UCP is expanding faster than anyone has published

The Universal Commerce Protocol is not a US-only standard in pilot. We're expanding our UCP-powered checkout experience on Google to Canada and Australia in the coming months and later to the U.K. UCP is also coming to YouTube in the U.S., and to even more verticals, starting soon with hotel booking and local food delivery.

Three things worth noting in that sentence. First, geographic expansion to three major English-speaking markets within months. Second, YouTube as a commerce surface UCP-powered checkout inside video content. Third, vertical expansion beyond retail into hospitality and food delivery, which are exactly the high-frequency transaction categories where agent mediation compounds fastest.

The hotel booking expansion is the travel vertical signal. The brands building agent-ready infrastructure in travel loyalty data, inventory APIs, and real-time availability are now looking at a UCP-powered checkout surface launching on the world's most-used AI search platform.
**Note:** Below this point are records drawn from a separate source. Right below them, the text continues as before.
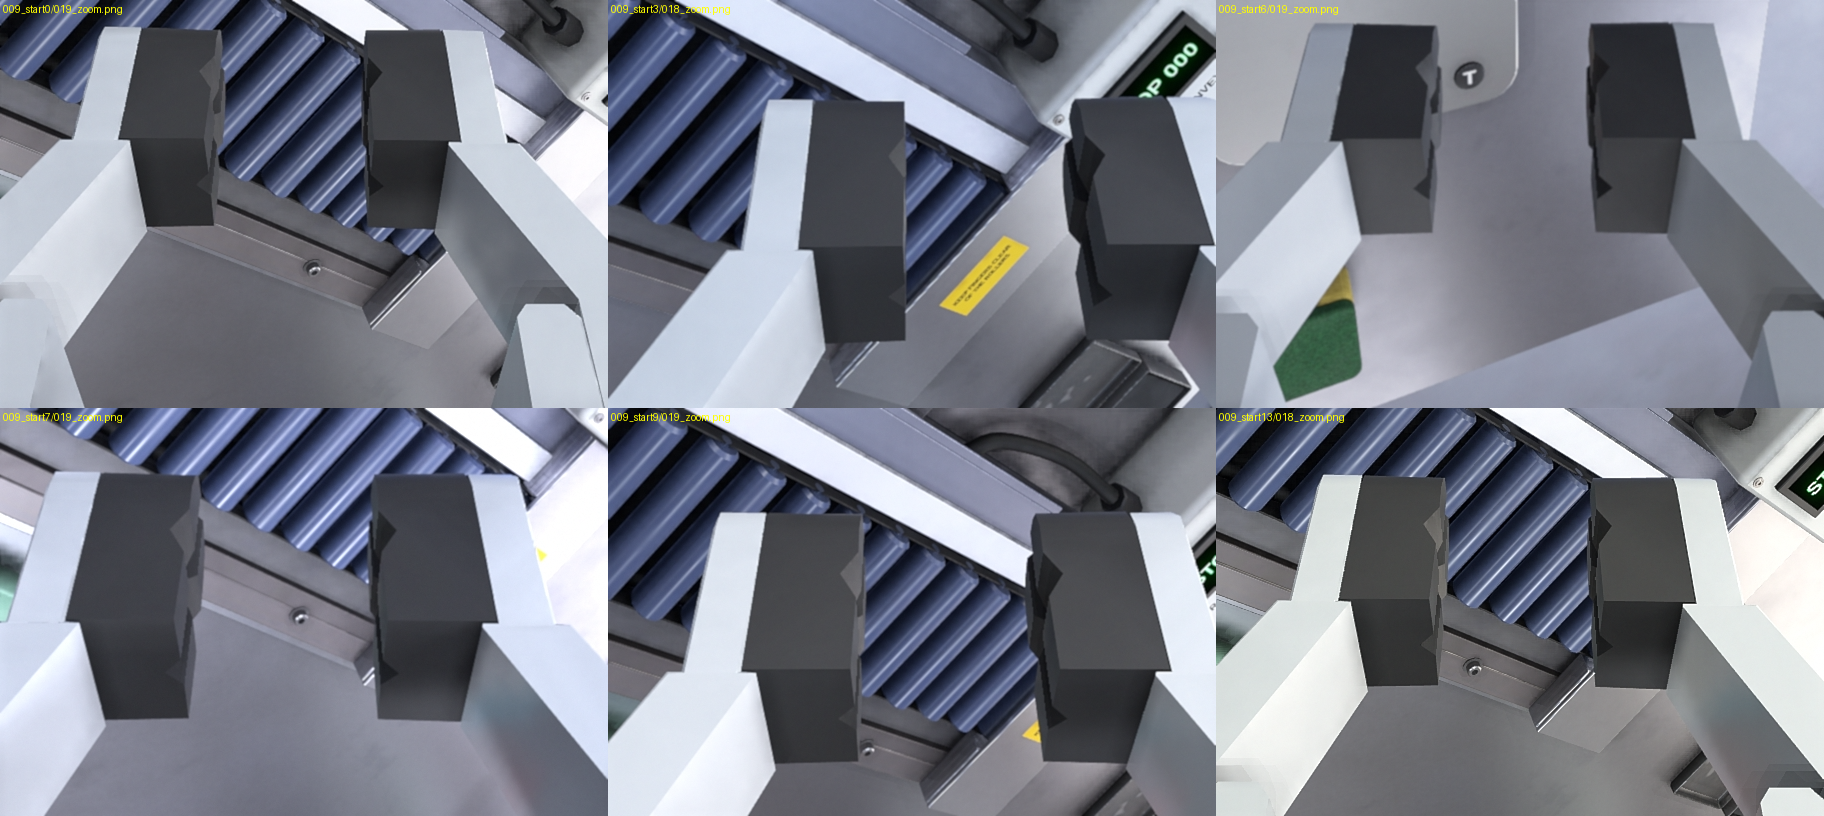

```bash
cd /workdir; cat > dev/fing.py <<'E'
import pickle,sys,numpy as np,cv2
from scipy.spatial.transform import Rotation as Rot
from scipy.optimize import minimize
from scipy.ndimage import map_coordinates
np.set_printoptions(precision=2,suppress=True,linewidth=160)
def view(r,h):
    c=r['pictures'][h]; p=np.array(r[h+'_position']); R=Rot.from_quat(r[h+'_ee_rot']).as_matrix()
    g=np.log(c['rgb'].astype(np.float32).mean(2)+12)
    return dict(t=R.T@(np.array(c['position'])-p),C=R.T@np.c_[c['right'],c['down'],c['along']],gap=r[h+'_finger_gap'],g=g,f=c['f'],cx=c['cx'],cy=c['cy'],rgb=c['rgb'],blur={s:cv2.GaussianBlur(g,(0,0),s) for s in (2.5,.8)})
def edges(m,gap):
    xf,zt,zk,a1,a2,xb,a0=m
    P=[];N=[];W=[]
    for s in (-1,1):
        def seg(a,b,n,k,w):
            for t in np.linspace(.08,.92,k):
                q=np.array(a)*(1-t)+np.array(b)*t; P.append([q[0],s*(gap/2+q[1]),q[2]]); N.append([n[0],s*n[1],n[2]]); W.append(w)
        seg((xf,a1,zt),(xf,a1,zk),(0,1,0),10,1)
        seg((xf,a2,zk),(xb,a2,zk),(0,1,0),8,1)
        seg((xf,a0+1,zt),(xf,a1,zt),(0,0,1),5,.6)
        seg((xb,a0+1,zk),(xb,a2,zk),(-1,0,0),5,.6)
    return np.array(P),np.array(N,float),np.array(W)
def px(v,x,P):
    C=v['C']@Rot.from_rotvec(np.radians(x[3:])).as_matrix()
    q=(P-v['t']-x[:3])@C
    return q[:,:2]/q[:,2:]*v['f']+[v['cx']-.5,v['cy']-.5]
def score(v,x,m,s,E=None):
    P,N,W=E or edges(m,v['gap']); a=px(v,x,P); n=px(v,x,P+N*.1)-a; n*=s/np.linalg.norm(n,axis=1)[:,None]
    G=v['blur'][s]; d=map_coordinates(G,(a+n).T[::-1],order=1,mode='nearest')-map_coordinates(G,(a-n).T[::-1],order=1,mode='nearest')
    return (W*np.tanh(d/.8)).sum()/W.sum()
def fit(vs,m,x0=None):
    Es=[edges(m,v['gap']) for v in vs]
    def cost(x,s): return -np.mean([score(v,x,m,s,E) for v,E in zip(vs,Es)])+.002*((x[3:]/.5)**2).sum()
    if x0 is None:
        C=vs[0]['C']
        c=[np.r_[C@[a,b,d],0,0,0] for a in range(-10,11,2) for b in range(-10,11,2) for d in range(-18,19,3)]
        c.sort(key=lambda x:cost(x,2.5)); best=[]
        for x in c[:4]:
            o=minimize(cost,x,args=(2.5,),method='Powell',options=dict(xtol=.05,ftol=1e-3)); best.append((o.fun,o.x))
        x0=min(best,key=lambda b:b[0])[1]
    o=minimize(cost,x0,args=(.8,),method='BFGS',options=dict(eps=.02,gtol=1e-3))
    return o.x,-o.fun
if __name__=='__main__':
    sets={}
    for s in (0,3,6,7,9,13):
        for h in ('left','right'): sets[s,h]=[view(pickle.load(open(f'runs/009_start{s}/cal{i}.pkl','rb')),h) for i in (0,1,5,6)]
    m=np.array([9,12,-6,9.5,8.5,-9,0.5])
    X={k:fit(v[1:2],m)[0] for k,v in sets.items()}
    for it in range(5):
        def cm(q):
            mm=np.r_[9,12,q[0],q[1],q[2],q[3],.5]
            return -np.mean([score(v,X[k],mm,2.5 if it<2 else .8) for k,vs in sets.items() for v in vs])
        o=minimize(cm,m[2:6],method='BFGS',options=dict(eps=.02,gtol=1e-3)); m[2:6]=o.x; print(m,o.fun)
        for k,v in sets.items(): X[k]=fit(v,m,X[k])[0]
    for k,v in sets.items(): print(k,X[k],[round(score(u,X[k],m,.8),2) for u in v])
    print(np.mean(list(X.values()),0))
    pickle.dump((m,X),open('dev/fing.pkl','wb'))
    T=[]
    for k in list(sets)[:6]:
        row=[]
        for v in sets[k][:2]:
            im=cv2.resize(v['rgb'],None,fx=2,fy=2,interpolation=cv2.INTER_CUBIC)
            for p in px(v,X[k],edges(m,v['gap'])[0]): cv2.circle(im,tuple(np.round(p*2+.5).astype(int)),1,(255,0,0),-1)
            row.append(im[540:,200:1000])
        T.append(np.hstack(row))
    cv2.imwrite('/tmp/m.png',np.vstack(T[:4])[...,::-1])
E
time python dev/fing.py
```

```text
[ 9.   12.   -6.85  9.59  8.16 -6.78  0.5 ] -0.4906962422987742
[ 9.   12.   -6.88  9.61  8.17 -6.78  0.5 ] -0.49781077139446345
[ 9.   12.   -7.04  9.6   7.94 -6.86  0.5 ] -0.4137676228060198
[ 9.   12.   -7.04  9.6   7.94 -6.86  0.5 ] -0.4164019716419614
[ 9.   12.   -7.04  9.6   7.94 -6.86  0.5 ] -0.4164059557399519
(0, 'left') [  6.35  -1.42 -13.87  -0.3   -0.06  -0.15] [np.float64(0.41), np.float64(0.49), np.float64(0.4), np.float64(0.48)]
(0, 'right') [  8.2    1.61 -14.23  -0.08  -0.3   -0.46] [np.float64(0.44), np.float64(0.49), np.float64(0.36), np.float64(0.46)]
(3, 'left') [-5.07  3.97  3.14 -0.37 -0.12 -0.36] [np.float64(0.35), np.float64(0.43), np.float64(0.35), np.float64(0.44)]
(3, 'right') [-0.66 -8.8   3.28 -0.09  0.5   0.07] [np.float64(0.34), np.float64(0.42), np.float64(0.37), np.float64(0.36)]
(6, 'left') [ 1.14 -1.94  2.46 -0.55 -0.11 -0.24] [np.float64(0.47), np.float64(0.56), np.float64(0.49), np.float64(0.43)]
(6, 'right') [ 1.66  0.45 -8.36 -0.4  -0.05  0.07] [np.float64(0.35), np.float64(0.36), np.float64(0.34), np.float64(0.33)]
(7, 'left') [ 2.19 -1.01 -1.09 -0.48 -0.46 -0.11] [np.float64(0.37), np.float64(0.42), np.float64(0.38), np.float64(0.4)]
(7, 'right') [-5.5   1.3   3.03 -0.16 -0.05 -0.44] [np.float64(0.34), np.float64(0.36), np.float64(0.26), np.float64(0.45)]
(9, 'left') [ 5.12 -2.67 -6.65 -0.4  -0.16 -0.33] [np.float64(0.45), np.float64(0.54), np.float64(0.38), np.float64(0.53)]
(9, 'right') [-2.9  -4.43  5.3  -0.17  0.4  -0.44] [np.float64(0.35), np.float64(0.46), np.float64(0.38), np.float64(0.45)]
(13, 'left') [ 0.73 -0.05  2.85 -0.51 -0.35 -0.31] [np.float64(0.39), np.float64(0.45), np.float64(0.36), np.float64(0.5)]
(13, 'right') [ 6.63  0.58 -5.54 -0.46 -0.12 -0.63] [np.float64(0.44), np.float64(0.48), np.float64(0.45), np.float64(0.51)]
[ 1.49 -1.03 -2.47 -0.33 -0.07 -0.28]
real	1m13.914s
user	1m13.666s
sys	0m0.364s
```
Search agents are the Scoper posture at the population scale

The information agents announced today run continuously in the background, monitoring across the web for changes related to your specific question. If you're apartment hunting, you can brain dump all of the exact requirements you're looking for, and your agent will continuously scan for you, notifying you when listings meet your needs.

That is a consumer declaring parameters, size, location, price, amenities, and delegating continuous monitoring to an agent operating within those parameters. That is the Scoper posture. The consumer sets the scope. The agent executes within it. Exceptions surface as notifications rather than for every result.

The agentic calling feature takes it one step further. For select categories like home repair, beauty, or pet care, you can ask Google to call businesses on your behalf. A consumer who has delegated the call to Google has delegated a commerce action, inquiry, qualification, or potentially booking to an agent operating within their declared intent. The consumer never makes the call. The agent makes it and surfaces the result.

These are not experimental features. They are rolling out to everyone in the U.S. this summer.

What today means for brands

AI Mode has one billion monthly users with queries doubling every quarter. The Universal Cart is launching with Nike, Sephora, Target, Ulta, Walmart, Wayfair, and a selection of Shopify merchants. UCP is expanding to Canada, Australia, and the UK. AP2 is the authorization layer that makes consumer-controlled agent purchasing verifiable and defensible.

The infrastructure of agentic commerce is not being built. It is built. It is in production. It is rolling out to a billion users.

The readiness question for brands is no longer theoretical. The Universal Cart merchant list published today is the first public ranking of which brands are inside the agentic commerce infrastructure and which are not. The ShopTalk announcements of March were previews. Today's I/O announcements are deployments.

Three things every commerce brand needs to understand today:

The grant screen exists. AP2 is the consumer-facing authorization layer for agentic purchasing. The brands that are surfaced within that authorization layer, the ones consumers include in their declared brand preferences and spending parameters, have a structural advantage that compounds with every agent transaction. The brands not in a consumer's declared parameters do not get considered, regardless of their product quality.

The merchant-of-record model survived. Google is not the merchant. The brand remains the commercial entity. The brands that integrated with UCP and Google Pay preserved their customer relationships. The brands waiting for clarity on who owns the transaction no longer have that ambiguity. Today's announcement settled it.

The timeline moved. Information agents launching this summer. Universal Cart launching this summer. AP2 is coming to Gemini Spark in the coming months. The window between "interesting development to monitor" and "live infrastructure your customers are using" just closed for a significant portion of the market.